La mancanza di dati ufficiali è un problema per il controllo del mercato legale di animali, soprattutto per le catture di quelli selvatici.
Sia l’elefante di foresta sia quello di savana, per la prima volta inclusi entrambi nella lista rossa della Iucn, rischiano di scomparire. Quali sono le cause e le soluzioni.
La prima mappatura del genoma della famiglia Elephantidae ha svelato che in Africa esistono due specie di elefanti, non una come si pensava fino a tre anni fa: l’elefante di savana e l’elefante di foresta.
L’Unione internazionale per la conservazione della natura (Iucn), che in passato aveva classificato l’elefante africano come “vulnerabile”, ha finalmente incluso entrambe le specie nella “lista rossa” degli animali a rischio estinzione, ma il suo verdetto non è positivo. Mentre l’elefante di savana è ritenuto “in pericolo”, quello di foresta è addirittura “in pericolo critico”, il più alto livello di allarme.

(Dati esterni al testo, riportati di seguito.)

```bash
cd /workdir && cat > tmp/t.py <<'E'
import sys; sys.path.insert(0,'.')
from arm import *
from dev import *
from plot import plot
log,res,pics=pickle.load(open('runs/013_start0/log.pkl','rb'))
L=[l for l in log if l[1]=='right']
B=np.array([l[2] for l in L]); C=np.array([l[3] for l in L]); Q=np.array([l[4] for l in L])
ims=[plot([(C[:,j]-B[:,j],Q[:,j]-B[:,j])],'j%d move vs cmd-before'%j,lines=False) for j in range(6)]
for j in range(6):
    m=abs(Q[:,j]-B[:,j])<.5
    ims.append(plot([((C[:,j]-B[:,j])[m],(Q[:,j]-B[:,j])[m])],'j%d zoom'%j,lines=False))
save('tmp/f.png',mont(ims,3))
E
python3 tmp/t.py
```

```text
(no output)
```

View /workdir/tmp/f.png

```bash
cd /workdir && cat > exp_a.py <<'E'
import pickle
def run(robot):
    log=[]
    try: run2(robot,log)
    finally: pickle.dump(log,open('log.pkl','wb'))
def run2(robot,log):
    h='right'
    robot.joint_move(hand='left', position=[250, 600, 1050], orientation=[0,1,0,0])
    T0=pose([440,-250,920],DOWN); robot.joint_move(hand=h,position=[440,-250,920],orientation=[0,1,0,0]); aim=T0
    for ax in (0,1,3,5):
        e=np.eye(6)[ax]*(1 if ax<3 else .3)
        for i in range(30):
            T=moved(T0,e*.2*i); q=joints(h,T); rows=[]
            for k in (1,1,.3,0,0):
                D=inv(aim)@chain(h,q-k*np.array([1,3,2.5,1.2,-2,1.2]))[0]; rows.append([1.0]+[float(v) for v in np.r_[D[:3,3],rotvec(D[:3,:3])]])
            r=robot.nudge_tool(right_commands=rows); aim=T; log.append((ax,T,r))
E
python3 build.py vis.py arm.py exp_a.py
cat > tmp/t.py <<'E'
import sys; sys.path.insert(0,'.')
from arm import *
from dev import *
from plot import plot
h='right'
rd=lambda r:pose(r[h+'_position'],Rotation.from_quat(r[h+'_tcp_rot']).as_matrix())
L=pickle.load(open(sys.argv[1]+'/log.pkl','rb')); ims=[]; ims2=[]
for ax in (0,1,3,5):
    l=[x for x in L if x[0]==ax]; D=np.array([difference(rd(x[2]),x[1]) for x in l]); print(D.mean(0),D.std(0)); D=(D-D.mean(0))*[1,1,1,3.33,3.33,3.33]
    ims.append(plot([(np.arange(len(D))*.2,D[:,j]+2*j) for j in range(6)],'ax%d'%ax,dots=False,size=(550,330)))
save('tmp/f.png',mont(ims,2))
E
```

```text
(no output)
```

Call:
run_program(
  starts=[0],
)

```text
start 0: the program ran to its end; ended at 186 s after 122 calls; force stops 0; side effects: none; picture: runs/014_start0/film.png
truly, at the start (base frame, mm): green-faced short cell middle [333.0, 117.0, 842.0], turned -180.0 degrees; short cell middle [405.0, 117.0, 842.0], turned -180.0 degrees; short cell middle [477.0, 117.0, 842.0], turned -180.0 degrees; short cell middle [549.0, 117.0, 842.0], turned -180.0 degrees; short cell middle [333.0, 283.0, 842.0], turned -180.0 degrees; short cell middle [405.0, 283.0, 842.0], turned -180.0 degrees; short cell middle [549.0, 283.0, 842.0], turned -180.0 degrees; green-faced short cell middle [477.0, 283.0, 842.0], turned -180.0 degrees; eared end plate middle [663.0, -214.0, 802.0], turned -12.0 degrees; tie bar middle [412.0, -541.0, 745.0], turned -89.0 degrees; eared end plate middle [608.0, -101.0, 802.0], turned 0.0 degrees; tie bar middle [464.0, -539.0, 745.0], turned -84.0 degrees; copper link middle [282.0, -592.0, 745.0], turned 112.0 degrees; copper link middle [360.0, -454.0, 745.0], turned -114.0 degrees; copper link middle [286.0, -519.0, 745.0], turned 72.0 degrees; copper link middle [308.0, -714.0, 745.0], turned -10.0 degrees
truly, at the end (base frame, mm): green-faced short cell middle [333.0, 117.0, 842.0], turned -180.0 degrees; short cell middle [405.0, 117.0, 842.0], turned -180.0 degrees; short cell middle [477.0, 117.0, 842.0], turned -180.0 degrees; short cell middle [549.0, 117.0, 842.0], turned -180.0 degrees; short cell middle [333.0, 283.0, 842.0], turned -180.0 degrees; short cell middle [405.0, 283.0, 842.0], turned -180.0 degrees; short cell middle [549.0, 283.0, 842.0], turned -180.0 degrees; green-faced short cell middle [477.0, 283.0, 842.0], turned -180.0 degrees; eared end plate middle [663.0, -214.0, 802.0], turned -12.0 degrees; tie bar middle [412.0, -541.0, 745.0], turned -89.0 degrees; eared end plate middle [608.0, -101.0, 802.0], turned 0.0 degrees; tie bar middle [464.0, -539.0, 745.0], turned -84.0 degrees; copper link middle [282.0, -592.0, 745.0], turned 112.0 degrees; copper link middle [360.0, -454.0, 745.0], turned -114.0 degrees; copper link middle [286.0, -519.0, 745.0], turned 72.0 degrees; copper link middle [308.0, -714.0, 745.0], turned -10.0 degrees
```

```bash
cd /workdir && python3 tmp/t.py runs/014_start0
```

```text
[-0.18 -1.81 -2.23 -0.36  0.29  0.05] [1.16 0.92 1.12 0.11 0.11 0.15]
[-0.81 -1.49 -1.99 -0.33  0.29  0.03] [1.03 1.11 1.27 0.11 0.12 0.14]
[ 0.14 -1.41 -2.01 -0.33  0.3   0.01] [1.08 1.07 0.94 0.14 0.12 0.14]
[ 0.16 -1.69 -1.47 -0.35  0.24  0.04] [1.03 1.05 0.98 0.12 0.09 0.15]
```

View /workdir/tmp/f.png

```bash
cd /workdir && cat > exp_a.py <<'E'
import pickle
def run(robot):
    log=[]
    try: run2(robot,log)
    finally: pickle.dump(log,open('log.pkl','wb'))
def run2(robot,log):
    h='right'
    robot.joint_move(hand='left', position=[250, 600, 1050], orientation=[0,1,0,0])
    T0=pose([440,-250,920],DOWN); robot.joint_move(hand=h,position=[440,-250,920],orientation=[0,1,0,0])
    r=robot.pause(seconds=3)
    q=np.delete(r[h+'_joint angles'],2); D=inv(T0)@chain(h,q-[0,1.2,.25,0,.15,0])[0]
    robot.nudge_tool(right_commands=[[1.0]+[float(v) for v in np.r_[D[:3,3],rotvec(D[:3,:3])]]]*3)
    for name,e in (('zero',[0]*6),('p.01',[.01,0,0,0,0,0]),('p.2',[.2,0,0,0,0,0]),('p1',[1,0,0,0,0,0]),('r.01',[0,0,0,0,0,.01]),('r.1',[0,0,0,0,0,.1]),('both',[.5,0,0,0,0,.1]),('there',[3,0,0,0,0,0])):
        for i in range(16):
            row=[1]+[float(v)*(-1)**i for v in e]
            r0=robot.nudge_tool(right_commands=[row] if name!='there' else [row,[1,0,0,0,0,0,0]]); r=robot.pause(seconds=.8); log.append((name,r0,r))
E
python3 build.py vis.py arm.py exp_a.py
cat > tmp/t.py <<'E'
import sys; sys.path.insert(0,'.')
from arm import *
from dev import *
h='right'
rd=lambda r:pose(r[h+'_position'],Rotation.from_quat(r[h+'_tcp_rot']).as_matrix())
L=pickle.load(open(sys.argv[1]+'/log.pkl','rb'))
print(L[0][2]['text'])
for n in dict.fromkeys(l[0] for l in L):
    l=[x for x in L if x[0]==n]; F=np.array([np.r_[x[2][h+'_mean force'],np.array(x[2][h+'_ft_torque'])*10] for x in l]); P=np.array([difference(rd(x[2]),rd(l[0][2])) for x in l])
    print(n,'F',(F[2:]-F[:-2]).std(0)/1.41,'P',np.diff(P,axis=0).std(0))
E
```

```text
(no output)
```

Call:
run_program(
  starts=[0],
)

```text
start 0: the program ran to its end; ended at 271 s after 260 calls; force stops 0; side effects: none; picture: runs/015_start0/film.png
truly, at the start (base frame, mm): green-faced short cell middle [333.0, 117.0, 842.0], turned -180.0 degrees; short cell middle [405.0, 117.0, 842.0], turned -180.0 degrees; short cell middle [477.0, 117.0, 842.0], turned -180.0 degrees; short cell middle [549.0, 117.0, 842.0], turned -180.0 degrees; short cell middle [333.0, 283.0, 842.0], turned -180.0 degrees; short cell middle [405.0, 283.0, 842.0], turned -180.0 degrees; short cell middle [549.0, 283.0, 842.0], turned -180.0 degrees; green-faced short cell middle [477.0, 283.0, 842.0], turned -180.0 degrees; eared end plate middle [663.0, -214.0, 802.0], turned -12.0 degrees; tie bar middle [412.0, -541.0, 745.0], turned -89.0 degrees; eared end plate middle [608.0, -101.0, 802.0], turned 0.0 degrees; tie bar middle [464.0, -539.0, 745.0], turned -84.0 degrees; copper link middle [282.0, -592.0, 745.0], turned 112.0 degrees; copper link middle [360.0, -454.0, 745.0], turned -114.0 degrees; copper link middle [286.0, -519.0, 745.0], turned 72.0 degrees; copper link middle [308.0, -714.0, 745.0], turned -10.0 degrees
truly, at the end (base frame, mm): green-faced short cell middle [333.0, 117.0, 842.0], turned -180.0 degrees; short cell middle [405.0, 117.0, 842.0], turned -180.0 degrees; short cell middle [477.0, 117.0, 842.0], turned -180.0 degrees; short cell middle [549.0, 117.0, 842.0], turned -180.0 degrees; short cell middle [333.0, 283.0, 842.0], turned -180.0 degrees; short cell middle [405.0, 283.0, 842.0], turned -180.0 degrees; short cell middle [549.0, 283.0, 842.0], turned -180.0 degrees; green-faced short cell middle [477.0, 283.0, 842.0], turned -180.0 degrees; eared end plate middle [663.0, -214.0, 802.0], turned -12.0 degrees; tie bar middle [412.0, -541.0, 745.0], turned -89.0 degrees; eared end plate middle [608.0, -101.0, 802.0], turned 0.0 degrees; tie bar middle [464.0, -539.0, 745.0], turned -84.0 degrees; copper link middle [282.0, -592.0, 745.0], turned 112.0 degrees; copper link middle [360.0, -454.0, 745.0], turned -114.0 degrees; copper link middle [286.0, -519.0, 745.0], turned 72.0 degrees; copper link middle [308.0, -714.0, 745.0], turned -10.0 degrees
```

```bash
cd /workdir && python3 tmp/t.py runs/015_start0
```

Appena mezzo secolo fa, nel continente africano vivevano circa 1,5 milioni di elefanti. Stando all’ultimo censimento del 2016, ora ce ne sono soltanto 415mila. La popolazione di elefanti di foresta, che si differenziano perché leggermente più piccoli e sono distribuiti principalmente nel bacino del Congo, è diminuita dell’86 per cento dal 1990; quella di elefanti di savana, il cui gruppo più numeroso è nel Botswana, si è ridotta di oltre il 60 per cento negli ultimi cinquant’anni.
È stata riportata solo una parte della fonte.